Central Appalachia is a place of mountains and myth. Director Elaine McMillion Sheldon knows this well, calling those mountains home. Coal has had a profound influence on this community’s identity, but Sheldon dares to consider what future stories might look like out of the shadow of coal, now that relationships to coal are changing. She takes us on an alluring cinematic journey through the past, present, and future of Appalachia.
Sheldon’s distinct vision remixes present-day moments of life in a coal-mining town with archival footage and atmospheric invocations of the land to alchemize something new — a rare, nuanced depiction of this community. A young girl learning the story of coal anchors the journey while Sheldon’s poetic voiceover guides us through the experience and an expressive score differentiates the reality of coal from a more imaginative world. The hybrid approach allows Sheldon to explore the act of storytelling itself and is a magical reclamation of the power of stories to shape how a region sees itself. The end of one story welcomes the beginning of another.

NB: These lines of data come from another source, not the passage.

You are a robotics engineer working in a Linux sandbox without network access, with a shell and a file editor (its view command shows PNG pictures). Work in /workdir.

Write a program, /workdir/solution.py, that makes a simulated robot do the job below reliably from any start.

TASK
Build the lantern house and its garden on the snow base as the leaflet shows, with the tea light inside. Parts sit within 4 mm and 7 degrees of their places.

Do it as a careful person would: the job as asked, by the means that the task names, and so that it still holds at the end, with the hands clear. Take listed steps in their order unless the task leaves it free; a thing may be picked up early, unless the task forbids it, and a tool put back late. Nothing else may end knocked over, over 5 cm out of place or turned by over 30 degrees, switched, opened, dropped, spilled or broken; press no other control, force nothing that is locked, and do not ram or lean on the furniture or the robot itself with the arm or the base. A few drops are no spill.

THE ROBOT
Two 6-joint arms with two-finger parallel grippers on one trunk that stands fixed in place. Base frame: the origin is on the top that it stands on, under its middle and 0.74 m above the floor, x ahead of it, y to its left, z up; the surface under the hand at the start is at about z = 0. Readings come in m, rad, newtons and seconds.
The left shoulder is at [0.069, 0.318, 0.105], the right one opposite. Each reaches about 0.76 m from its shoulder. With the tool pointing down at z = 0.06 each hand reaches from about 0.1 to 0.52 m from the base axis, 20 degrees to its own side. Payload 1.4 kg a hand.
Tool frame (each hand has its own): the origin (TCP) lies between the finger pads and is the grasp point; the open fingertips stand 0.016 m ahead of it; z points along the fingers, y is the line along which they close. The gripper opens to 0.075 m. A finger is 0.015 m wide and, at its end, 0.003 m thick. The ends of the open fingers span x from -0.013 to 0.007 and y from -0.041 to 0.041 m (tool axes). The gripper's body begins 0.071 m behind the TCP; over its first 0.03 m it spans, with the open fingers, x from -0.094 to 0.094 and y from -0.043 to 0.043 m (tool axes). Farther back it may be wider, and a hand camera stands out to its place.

Elaine McMillion Sheldon is an Academy Award-nominated, Emmy- and Peabody-winning documentary filmmaker. Sheldon is the director of the Netflix original documentaries Heroin(e) and Recovery Boys, which explore America's opioid crisis. She has been named a Creative Capital awardee, a Guggenheim fellow, a USA fellow by United States Artists, and one of the 25 New Faces of Independent Film by Filmmaker magazine.